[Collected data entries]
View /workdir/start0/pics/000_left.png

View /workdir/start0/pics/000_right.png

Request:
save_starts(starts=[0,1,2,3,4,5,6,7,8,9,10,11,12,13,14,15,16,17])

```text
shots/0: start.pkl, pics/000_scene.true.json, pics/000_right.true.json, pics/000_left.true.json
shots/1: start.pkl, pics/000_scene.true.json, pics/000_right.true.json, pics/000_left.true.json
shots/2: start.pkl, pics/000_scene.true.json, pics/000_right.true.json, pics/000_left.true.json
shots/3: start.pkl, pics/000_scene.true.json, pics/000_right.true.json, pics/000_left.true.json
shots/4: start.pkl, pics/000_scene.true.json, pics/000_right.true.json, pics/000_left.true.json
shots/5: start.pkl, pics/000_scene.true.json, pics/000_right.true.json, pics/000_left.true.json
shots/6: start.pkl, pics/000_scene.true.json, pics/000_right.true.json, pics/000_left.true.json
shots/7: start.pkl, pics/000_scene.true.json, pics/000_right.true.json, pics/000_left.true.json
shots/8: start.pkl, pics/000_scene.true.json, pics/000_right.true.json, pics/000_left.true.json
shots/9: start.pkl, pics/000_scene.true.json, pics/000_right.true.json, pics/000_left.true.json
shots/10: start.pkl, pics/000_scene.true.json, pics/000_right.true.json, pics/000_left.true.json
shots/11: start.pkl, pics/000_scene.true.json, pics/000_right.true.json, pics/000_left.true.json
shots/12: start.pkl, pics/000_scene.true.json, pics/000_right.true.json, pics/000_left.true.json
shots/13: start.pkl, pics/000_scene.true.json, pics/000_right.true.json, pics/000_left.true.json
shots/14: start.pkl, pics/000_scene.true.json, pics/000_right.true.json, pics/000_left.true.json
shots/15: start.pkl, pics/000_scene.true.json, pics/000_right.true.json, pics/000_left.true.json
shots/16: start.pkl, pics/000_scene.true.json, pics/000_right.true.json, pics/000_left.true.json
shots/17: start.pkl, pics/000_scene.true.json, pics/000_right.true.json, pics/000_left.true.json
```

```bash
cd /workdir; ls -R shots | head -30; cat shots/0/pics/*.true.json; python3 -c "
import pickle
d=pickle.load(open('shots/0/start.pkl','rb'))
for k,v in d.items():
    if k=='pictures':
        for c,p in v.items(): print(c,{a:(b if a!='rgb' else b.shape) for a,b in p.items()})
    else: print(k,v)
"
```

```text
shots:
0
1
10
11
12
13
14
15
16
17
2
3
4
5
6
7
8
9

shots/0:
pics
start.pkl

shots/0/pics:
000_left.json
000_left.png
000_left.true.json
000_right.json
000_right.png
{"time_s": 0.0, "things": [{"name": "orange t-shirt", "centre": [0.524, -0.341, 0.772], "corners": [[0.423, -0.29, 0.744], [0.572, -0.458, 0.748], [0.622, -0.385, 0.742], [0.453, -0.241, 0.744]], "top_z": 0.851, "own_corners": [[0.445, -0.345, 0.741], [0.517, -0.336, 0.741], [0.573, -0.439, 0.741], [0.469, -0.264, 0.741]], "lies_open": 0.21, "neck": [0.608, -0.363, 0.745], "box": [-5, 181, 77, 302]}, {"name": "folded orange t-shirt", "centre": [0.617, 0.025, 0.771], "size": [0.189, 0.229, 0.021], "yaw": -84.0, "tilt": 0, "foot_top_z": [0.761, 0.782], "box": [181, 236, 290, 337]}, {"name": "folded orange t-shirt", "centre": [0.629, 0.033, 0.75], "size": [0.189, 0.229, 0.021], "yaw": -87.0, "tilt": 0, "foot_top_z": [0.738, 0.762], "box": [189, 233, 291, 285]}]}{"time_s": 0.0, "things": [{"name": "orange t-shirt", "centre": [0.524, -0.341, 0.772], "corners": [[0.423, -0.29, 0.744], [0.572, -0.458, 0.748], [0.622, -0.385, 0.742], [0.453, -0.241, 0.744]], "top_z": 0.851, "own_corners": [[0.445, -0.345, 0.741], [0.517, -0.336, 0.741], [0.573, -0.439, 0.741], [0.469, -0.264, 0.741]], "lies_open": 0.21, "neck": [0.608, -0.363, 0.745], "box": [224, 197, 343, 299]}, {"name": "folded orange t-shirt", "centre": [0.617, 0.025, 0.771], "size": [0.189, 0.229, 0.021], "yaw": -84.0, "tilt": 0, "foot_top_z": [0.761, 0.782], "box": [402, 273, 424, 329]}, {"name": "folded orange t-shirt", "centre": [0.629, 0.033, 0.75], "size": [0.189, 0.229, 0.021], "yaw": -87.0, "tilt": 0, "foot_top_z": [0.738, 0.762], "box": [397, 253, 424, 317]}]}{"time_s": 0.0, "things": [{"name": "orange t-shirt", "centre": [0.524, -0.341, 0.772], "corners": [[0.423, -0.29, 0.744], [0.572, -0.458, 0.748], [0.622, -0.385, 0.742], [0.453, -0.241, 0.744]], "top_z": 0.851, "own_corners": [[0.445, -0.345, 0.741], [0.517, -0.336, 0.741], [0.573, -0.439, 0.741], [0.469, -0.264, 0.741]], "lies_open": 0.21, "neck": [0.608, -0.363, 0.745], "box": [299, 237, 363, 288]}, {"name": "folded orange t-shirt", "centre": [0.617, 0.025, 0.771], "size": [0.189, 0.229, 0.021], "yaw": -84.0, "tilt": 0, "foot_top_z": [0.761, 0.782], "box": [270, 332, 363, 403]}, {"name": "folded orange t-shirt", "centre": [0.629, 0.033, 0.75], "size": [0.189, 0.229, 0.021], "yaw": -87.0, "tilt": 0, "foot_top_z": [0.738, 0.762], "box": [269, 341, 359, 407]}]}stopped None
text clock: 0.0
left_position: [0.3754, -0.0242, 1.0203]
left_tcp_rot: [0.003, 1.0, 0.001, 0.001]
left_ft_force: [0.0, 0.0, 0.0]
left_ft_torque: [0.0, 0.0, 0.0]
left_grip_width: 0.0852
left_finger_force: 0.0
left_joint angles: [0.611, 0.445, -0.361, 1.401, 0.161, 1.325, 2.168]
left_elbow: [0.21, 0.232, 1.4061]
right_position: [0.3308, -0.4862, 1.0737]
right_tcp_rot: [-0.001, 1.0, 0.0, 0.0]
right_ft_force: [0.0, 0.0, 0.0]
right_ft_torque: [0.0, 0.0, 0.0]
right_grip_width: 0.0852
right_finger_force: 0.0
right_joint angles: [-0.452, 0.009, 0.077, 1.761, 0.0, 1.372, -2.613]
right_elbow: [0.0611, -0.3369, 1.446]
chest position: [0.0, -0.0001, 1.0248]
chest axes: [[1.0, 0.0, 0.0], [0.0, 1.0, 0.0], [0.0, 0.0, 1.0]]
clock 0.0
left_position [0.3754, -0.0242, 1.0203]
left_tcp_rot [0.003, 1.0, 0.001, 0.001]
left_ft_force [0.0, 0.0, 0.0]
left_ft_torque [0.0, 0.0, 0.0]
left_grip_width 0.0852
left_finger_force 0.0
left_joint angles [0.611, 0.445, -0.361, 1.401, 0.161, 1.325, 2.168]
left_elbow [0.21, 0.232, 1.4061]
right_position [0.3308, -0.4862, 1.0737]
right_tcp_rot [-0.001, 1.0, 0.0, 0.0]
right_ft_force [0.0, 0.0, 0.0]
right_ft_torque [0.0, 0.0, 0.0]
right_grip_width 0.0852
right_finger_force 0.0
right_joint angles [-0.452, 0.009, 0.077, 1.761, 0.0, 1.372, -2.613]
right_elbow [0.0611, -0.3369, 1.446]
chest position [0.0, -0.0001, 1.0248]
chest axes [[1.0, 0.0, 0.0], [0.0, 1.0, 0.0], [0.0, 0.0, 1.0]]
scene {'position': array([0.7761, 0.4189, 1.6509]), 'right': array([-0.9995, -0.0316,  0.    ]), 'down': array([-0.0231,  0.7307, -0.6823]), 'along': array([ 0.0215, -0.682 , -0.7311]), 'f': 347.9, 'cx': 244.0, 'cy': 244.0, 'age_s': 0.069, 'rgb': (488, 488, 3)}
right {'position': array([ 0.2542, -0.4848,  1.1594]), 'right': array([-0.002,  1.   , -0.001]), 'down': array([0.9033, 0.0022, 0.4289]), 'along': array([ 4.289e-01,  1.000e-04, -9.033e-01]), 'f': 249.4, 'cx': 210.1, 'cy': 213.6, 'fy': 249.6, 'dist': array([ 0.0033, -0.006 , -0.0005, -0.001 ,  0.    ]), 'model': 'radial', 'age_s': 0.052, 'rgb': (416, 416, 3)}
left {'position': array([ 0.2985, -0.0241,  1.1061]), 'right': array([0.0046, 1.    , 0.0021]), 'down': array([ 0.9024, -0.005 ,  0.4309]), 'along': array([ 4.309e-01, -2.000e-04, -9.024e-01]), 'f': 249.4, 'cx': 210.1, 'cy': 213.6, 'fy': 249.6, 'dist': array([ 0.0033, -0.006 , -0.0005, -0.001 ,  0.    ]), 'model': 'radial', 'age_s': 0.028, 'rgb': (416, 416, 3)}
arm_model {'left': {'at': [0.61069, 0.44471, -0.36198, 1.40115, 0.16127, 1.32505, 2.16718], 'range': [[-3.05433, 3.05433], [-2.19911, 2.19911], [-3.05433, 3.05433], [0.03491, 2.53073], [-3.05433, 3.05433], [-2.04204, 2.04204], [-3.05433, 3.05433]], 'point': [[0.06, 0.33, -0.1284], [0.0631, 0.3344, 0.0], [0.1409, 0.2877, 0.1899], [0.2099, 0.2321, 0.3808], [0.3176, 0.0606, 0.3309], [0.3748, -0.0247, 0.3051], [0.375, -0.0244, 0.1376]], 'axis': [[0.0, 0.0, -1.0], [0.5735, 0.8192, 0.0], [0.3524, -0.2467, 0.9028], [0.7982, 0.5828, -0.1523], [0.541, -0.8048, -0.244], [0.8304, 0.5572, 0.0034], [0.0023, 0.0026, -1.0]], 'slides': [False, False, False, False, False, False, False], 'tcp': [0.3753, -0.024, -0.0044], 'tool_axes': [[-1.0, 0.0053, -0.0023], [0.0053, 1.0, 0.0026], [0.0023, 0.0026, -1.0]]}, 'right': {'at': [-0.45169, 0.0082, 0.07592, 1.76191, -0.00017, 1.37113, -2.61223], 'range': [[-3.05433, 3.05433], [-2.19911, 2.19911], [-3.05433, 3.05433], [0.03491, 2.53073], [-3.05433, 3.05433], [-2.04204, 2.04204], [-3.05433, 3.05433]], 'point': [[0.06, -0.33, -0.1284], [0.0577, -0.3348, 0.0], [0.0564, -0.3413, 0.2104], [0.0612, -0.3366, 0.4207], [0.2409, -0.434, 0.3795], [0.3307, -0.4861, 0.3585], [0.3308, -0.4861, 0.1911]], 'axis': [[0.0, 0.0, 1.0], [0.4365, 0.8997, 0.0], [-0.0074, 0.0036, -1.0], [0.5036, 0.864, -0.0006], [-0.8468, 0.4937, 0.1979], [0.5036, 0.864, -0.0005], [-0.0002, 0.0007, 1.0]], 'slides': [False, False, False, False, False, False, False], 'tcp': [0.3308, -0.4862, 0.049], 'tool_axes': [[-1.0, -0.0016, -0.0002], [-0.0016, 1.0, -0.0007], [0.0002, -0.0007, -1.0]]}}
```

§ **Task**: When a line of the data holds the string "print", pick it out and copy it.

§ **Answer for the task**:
        for c,p in v.items(): print(c,{a:(b if a!='rgb' else b.shape) for a,b in p.items()})
    else: print(k,v)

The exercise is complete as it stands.